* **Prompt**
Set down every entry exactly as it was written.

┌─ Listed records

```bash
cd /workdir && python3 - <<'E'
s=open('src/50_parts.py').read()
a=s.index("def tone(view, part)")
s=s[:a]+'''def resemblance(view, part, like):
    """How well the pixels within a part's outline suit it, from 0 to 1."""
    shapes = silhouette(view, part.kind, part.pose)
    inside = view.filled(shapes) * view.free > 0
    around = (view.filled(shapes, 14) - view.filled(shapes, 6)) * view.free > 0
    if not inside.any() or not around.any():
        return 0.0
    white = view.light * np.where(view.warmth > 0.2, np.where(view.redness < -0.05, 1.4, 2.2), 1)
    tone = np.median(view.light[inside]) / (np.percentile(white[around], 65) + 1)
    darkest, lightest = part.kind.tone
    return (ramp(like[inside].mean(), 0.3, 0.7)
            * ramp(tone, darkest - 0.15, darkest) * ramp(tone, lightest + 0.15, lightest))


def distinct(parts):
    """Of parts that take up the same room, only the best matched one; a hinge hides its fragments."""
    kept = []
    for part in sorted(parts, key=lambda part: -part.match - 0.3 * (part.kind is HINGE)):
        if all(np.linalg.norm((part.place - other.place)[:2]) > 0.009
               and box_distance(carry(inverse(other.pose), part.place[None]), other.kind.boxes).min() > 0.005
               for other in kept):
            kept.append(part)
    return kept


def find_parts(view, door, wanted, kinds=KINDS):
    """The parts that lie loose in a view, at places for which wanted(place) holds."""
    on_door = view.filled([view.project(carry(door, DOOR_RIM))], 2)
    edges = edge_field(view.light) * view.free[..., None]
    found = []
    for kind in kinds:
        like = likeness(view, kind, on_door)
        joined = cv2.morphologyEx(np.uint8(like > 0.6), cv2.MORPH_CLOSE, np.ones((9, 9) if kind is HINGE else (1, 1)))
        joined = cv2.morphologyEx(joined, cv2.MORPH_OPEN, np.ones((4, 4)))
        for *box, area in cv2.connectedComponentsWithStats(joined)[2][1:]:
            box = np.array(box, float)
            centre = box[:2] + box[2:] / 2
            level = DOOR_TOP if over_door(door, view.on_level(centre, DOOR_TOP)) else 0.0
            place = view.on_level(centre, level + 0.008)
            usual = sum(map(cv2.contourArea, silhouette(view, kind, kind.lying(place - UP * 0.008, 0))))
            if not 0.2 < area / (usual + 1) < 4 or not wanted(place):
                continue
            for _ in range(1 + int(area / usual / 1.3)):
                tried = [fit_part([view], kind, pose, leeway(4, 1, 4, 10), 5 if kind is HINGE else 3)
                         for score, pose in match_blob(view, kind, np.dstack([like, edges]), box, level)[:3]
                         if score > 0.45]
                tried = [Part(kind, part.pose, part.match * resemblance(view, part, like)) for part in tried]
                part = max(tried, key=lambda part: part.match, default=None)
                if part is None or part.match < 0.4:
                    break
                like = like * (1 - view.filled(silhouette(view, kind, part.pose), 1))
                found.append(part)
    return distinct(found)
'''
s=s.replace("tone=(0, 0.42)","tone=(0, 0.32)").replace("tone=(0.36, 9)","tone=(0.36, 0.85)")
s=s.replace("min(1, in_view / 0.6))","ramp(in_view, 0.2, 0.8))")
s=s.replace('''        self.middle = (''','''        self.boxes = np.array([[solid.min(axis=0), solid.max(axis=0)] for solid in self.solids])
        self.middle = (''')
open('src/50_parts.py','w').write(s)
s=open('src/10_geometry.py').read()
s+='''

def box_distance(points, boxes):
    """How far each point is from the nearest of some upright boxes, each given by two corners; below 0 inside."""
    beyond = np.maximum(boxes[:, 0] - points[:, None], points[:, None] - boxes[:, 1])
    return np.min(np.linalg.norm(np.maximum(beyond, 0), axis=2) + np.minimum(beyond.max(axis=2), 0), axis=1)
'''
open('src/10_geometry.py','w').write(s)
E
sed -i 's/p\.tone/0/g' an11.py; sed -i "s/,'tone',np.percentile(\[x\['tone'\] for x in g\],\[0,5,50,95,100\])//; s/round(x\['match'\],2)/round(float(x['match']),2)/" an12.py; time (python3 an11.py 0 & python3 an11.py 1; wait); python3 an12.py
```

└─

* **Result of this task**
```bash
cd /workdir && python3 - <<'E'
s=open('src/50_parts.py').read()
a=s.index("def tone(view, part)")
s=s[:a]+'''def resemblance(view, part, like):
    """How well the pixels within a part's outline suit it, from 0 to 1."""
    shapes = silhouette(view, part.kind, part.pose)
    inside = view.filled(shapes) * view.free > 0
    around = (view.filled(shapes, 14) - view.filled(shapes, 6)) * view.free > 0
    if not inside.any() or not around.any():
        return 0.0
    white = view.light * np.where(view.warmth > 0.2, np.where(view.redness < -0.05, 1.4, 2.2), 1)
    tone = np.median(view.light[inside]) / (np.percentile(white[around], 65) + 1)
    darkest, lightest = part.kind.tone
    return (ramp(like[inside].mean(), 0.3, 0.7)
            * ramp(tone, darkest - 0.15, darkest) * ramp(tone, lightest + 0.15, lightest))


def distinct(parts):
    """Of parts that take up the same room, only the best matched one; a hinge hides its fragments."""
    kept = []
    for part in sorted(parts, key=lambda part: -part.match - 0.3 * (part.kind is HINGE)):
        if all(np.linalg.norm((part.place - other.place)[:2]) > 0.009
               and box_distance(carry(inverse(other.pose), part.place[None]), other.kind.boxes).min() > 0.005
               for other in kept):
            kept.append(part)
    return kept


def find_parts(view, door, wanted, kinds=KINDS):
    """The parts that lie loose in a view, at places for which wanted(place) holds."""
    on_door = view.filled([view.project(carry(door, DOOR_RIM))], 2)
    edges = edge_field(view.light) * view.free[..., None]
    found = []
    for kind in kinds:
        like = likeness(view, kind, on_door)
        joined = cv2.morphologyEx(np.uint8(like > 0.6), cv2.MORPH_CLOSE, np.ones((9, 9) if kind is HINGE else (1, 1)))
        joined = cv2.morphologyEx(joined, cv2.MORPH_OPEN, np.ones((4, 4)))
        for *box, area in cv2.connectedComponentsWithStats(joined)[2][1:]:
            box = np.array(box, float)
            centre = box[:2] + box[2:] / 2
            level = DOOR_TOP if over_door(door, view.on_level(centre, DOOR_TOP)) else 0.0
            place = view.on_level(centre, level + 0.008)
            usual = sum(map(cv2.contourArea, silhouette(view, kind, kind.lying(place - UP * 0.008, 0))))
            if not 0.2 < area / (usual + 1) < 4 or not wanted(place):
                continue
            for _ in range(1 + int(area / usual / 1.3)):
                tried = [fit_part([view], kind, pose, leeway(4, 1, 4, 10), 5 if kind is HINGE else 3)
                         for score, pose in match_blob(view, kind, np.dstack([like, edges]), box, level)[:3]
                         if score > 0.45]
                tried = [Part(kind, part.pose, part.match * resemblance(view, part, like)) for part in tried]
                part = max(tried, key=lambda part: part.match, default=None)
                if part is None or part.match < 0.4:
                    break
                like = like * (1 - view.filled(silhouette(view, kind, part.pose), 1))
                found.append(part)
    return distinct(found)
'''
s=s.replace("tone=(0, 0.42)","tone=(0, 0.32)").replace("tone=(0.36, 9)","tone=(0.36, 0.85)")
s=s.replace("min(1, in_view / 0.6))","ramp(in_view, 0.2, 0.8))")
s=s.replace('''        self.middle = (''','''        self.boxes = np.array([[solid.min(axis=0), solid.max(axis=0)] for solid in self.solids])
        self.middle = (''')
open('src/50_parts.py','w').write(s)
s=open('src/10_geometry.py').read()
s+='''

def box_distance(points, boxes):
    """How far each point is from the nearest of some upright boxes, each given by two corners; below 0 inside."""
    beyond = np.maximum(boxes[:, 0] - points[:, None], points[:, None] - boxes[:, 1])
    return np.min(np.linalg.norm(np.maximum(beyond, 0), axis=2) + np.minimum(beyond.max(axis=2), 0), axis=1)
'''
open('src/10_geometry.py','w').write(s)
E
sed -i 's/p\.tone/0/g' an11.py; sed -i "s/,'tone',np.percentile(\[x\['tone'\] for x in g\],\[0,5,50,95,100\])//; s/round(x\['match'\],2)/round(float(x['match']),2)/" an12.py; time (python3 an11.py 0 & python3 an11.py 1; wait); python3 an12.py
```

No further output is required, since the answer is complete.